Tennessee Titans receiver DeAndre Hopkins and quarterback Will Levis

Levis tossed four touchdown passes in his rookie debut last year, including three scores to Hopkins. / Andrew Nelles / The Tennessean / USA

Now, we can go back to that first-quarter play against the Falcons, and a few more from that game that explain the gamble, with Callahan holding the clicker and Levis following along.

The two paint a vivid picture of where they’re going.

• On that first play, Levis carries out play-action to Henry to his right, and drops straight back in the pocket. As he sets up, Atlanta clearly isn’t fooled. Nose tackle LaCale London’s quickly in Levis’s face, as he looked to his left. London gets to Levis, knocks him off-balance, and Levis somehow wills the ball deep downfield and to his right, just outside corner Dee Alford and past safety Richie Grant. It fell incomplete, but hit Treylon Burks on the hands.

Meanwhile, tight end Chigoziem Okonkwo was wide open in the opposite flat, releasing late into his route, as the play intended, to give Levis an outlet.

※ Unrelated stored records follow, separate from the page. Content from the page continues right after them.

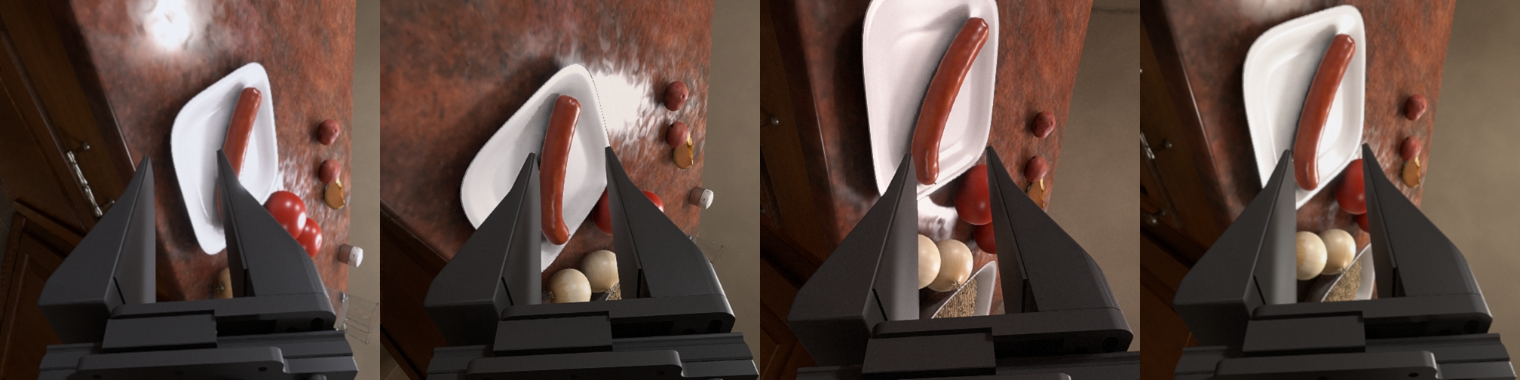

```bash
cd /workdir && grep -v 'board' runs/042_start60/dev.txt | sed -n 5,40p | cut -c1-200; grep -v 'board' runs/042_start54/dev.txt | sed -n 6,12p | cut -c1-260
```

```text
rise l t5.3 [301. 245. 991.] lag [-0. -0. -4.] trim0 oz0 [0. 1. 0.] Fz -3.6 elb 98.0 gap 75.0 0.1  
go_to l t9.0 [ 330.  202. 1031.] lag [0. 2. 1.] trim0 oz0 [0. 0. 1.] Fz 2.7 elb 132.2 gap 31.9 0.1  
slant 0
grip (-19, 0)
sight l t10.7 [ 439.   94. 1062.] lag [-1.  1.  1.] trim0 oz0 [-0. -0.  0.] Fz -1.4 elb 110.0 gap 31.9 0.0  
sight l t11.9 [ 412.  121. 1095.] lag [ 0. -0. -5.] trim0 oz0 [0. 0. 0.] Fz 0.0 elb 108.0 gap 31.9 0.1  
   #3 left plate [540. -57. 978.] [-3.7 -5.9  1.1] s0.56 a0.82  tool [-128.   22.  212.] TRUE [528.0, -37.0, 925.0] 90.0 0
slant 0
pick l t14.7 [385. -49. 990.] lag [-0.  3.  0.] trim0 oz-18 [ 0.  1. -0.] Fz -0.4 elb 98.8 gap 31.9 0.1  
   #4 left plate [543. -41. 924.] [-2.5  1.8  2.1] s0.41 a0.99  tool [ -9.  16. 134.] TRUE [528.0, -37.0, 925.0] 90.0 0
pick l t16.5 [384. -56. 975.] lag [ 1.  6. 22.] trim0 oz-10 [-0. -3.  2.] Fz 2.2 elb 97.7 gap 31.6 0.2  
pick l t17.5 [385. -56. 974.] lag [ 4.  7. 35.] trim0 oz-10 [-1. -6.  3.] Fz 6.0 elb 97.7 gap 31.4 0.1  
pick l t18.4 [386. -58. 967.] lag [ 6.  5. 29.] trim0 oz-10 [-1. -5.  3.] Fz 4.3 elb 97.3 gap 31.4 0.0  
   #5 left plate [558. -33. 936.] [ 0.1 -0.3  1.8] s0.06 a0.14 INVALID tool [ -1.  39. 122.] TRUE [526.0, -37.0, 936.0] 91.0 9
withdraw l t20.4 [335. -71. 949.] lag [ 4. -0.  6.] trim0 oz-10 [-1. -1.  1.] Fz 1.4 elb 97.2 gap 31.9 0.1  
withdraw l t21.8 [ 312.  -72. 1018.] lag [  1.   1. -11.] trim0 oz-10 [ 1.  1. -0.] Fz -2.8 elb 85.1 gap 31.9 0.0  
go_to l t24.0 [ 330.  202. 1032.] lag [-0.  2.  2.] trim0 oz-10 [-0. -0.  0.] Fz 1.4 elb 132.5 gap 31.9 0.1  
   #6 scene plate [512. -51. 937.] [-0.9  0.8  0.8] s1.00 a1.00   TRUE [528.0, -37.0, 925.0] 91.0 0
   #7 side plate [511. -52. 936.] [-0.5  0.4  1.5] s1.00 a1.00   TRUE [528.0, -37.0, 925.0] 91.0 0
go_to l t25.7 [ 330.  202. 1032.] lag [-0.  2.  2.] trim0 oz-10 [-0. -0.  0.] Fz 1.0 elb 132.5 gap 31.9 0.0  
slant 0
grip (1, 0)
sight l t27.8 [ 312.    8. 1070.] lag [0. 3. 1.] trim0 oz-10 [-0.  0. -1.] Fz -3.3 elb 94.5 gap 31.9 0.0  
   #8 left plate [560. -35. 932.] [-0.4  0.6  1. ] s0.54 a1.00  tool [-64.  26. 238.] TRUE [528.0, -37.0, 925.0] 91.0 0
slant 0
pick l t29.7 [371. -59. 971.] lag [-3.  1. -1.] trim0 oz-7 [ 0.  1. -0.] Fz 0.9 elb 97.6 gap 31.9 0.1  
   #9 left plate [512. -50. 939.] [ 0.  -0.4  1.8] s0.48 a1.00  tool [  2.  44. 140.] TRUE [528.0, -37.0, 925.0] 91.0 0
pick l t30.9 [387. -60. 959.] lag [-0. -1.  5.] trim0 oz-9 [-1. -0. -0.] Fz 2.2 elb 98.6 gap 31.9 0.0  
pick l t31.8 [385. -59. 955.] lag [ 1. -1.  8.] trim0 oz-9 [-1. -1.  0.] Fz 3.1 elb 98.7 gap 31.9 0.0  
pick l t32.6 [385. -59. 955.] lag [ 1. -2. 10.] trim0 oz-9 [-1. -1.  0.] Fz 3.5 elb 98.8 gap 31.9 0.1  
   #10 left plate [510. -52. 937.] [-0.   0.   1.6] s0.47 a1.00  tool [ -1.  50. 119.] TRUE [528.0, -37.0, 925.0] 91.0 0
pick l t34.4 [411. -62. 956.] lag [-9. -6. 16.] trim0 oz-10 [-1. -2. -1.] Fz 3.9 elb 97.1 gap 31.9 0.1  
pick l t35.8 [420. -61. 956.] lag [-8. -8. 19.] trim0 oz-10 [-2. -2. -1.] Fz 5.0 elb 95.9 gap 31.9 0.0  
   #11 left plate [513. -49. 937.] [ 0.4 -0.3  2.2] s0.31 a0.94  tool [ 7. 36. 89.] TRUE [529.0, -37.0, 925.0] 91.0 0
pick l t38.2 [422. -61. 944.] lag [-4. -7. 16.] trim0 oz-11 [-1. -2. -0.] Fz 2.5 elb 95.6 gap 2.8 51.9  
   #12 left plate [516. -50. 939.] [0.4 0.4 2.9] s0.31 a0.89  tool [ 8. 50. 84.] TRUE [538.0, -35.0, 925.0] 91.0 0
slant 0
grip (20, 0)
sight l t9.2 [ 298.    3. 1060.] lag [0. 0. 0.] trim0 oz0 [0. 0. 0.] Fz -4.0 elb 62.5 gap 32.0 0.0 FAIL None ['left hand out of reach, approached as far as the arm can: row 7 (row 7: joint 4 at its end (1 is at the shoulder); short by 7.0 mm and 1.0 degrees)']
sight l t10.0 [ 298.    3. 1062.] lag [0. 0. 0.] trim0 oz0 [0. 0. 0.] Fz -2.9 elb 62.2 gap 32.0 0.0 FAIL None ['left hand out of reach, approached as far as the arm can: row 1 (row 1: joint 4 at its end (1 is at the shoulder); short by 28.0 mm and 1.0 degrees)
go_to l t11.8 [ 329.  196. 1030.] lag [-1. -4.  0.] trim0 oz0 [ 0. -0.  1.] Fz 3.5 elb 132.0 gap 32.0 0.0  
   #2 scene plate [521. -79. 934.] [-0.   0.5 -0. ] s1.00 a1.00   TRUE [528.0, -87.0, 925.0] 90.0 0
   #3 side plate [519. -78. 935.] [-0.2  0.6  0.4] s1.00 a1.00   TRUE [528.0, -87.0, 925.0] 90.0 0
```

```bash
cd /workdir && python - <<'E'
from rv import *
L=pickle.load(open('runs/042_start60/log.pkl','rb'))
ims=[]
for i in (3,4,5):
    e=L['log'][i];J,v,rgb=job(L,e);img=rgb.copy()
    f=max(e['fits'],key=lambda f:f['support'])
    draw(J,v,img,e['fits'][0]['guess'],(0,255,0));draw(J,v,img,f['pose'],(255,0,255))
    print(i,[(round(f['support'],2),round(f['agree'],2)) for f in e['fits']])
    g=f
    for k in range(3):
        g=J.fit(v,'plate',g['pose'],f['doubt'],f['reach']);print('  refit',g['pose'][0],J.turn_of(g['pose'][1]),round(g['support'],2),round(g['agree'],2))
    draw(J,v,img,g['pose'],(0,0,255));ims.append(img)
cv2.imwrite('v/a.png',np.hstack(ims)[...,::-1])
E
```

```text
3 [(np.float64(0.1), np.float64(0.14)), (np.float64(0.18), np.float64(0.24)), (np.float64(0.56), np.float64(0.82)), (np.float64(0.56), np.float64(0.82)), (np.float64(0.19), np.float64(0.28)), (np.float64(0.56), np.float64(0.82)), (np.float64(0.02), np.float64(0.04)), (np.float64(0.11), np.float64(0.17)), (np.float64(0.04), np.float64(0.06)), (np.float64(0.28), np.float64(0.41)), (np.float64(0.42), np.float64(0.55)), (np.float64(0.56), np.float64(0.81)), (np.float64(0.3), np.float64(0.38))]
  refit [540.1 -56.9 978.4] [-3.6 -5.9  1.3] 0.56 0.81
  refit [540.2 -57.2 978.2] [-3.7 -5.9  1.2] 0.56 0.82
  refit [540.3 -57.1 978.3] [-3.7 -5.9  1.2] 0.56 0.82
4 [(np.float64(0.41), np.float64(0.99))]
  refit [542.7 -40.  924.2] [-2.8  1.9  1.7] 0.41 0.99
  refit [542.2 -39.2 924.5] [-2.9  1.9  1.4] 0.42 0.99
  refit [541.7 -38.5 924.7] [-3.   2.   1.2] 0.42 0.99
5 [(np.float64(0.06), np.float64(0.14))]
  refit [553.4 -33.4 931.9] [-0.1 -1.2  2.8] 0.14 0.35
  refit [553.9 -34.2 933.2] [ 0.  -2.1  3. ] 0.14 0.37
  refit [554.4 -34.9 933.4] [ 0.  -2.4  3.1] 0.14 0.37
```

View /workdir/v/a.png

“This was not an advisable throw, nor was it an advisable position to be in,” Callahan says. “It was like, Holy s–t, this is not smart. I look at it as I go. God, if Will can just learn that on a first-and-10, let’s just throw the ball right there in the flat. That’s Chigs in the flat. Chigs in the flat is going to catch this ball, and he’s going to run for 12 yards and it’s going to be first-and-10 again at the 50-yard line. Instead, Will’s trusting his arm and his ability.”

“That’s a clear out,” Levis adds. “We’re trying to take the safety out of it, throw the dagger behind it. Dagger slips. I can sort of see out of the corner of my eye that the clear wins. I’m trying to pull him to the sideline. Just come down and take the check down.”

“The other part of this, it’s a f—ing unbelievable throw,” Callahan continues. “You watch it from the end zone, there’s a guy in his face, it’s horrendous eyes, horrendous progression, guy bearing down on him. He can’t step into the throw. This guy’s 40 yards down the field, and he just sort of flicks it while he’s getting hit and drops the ball right in his hands. It’s an incredibly accurate throw for what was going on. I’m watching this, I’m like, Goddamn.”

Gathering himself, Callahan then summarizes: “First of all, decision-making can be coached. This right here, you don’t coach that. Will’s mom and dad gave that to him.”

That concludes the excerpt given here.